Incluso noté que avanzaba casi sin mover los pies.
Nuestra marcha era, pues, veloz. Pensando entonces que el volver atrás por
un camino semejante hubiera sido cosa fatigosa y cansada, dije a mi amigo:
—¿Cómo haremos para regresar al Oratorio? —No te preocupes —me dijo—, el
Señor es omnipotente y querrá que vuelvas a él. El que te conduce y te
enseña a proseguir adelante, sabrá también llevarte hacia atrás. El camino
descendía cada vez más. Proseguíamos la marcha entre las flores y las rosas
cuando vi que me seguían por el mismo sendero todos los jóvenes del Oratorio
y otros numerosísimos compañeros a los cuales ya jamás había visto. Pronto
me encontré en medio de ellos. Mientras los observaba veo que de repente,
ora uno otra otro, comienzan a caer al suelo, siendo arrastrados por una
fuerza invisible que los llevaba hacia una horrible pendiente que se veía
aún en lontananza y que conducía a aquellos infelices de cabeza a un horno.
—¿Qué es lo que hace caer a estos jóvenes?— pregunté al guía. —Acércate un
poco— me respondió. Me acerqué y pude comprobar que los jóvenes pasaban
entre muchos lazos, algunos de los cuales estaban al ras del suelo y otros a
la altura de la cabeza; estos lazos no se veían. Por tanto, muchos de los
muchachos al andar quedaban presos por aquellos lazos, sin darse cuenta del
peligro, y en el momento de caer en ellos daban un salto y después rodaban
al suelo con las piernas en alto y cuando se levantaban corrían
precipitadamente hacia el abismo. Algunos quedaban presos, prendidos por la
cabeza, por una pierna, por el cuello, por las manos, por un brazo, por la
cintura, e inmediatamente eran lanzados hacia la pendiente.
Los lazos colocados en el suelo parecían de estopa, apenas visibles,
semejantes a los hilos de la araña y, al parecer, inofensivos. Y con todo,
pude observar que los jóvenes por ellos prendidos caían a tierra. Yo estaba
atónito, y el guía me dijo: —¿Sabes qué es esto? —Un poco de estopa—
respondí. —Te diría que no es nada —añadió—; el respeto humano, simplemente.

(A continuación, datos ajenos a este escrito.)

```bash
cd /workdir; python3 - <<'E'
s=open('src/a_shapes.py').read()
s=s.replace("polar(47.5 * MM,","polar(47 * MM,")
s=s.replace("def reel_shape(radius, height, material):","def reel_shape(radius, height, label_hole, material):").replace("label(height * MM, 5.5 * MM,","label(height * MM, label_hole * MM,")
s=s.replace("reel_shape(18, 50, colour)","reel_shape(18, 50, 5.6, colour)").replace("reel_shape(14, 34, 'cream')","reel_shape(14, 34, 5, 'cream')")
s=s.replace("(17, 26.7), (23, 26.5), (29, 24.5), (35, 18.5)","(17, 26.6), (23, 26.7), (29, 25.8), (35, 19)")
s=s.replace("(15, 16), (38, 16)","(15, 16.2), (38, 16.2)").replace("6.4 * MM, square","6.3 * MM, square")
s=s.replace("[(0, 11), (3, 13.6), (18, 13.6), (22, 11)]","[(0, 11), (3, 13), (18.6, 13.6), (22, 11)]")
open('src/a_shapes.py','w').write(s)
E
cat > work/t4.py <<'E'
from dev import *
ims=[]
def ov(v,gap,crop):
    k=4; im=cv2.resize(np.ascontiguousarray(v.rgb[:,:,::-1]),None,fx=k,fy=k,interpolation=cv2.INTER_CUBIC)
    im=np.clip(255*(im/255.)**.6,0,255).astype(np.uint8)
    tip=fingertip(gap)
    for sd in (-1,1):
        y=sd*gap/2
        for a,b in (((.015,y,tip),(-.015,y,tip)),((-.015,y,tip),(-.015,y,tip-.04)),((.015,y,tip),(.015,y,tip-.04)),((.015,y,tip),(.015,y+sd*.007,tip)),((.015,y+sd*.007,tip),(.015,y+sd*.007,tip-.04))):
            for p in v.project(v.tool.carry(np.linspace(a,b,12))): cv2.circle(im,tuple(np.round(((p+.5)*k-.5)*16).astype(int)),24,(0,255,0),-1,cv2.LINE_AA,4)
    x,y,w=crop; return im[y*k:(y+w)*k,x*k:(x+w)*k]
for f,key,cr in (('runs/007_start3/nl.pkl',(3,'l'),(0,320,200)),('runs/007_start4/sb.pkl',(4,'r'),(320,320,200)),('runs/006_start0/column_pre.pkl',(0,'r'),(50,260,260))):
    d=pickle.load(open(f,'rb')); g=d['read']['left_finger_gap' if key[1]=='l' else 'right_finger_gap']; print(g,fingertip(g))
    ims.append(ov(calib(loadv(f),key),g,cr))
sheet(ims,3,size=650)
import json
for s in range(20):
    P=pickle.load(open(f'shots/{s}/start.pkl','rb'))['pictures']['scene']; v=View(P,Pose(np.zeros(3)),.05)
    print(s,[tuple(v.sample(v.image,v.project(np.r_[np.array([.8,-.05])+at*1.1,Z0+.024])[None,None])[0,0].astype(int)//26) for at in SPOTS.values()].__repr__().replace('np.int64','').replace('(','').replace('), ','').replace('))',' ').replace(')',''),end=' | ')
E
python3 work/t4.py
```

Entretanto, al ver que eran muchos los que continuaban cayendo en aquellos
lazos, le pregunté al desconocido: —¿Cómo es que son tantos los que quedan
prendidos en esos hilos? ¿Qué es lo que los arrastra de esa manera? Y él:
—Acércate más; obsérvalo bien y lo verás. Lo hice y añadí: —Yo no veo nada.
—Mira mejor— me dijo el guía. Tomé, en efecto, uno de aquellos lazos en la
mano y pude comprobar que no daba con el otro extremo; por el contrario, me
di cuenta de que yo también era arrastrado por él. Entonces seguí la
dirección del hilo y llegué a la boca de una espantosa caverna. Y me detuve
porque no quería penetrar en aquella vorágine y tiré hacia mí de aquel hilo
y noté que cedía, pero había que hacer mucha fuerza. Y he aquí que después
de haber tirado mucho, salió fuera, poco a poco, un horrible monstruo que
infundía espanto, el cual mantenía fuertemente cogido con sus garras la
extremidad de una cuerda a la que estaban ligados todos aquellos hilos. Era
este monstruo quien apenas caía uno en aquellas redes lo arrastraba
inmediatamente hacia sí. Entonces me dije: —Es inútil intentar hacer frente
a la fuerza de este animal, pues no lograré vencerlo; será mejor combatirlo
con la señal de la Santa Cruz y con jaculatorias.
Me volví, por tanto, junto a mi guía, el cual me dijo: —¿Sabes ya quién es?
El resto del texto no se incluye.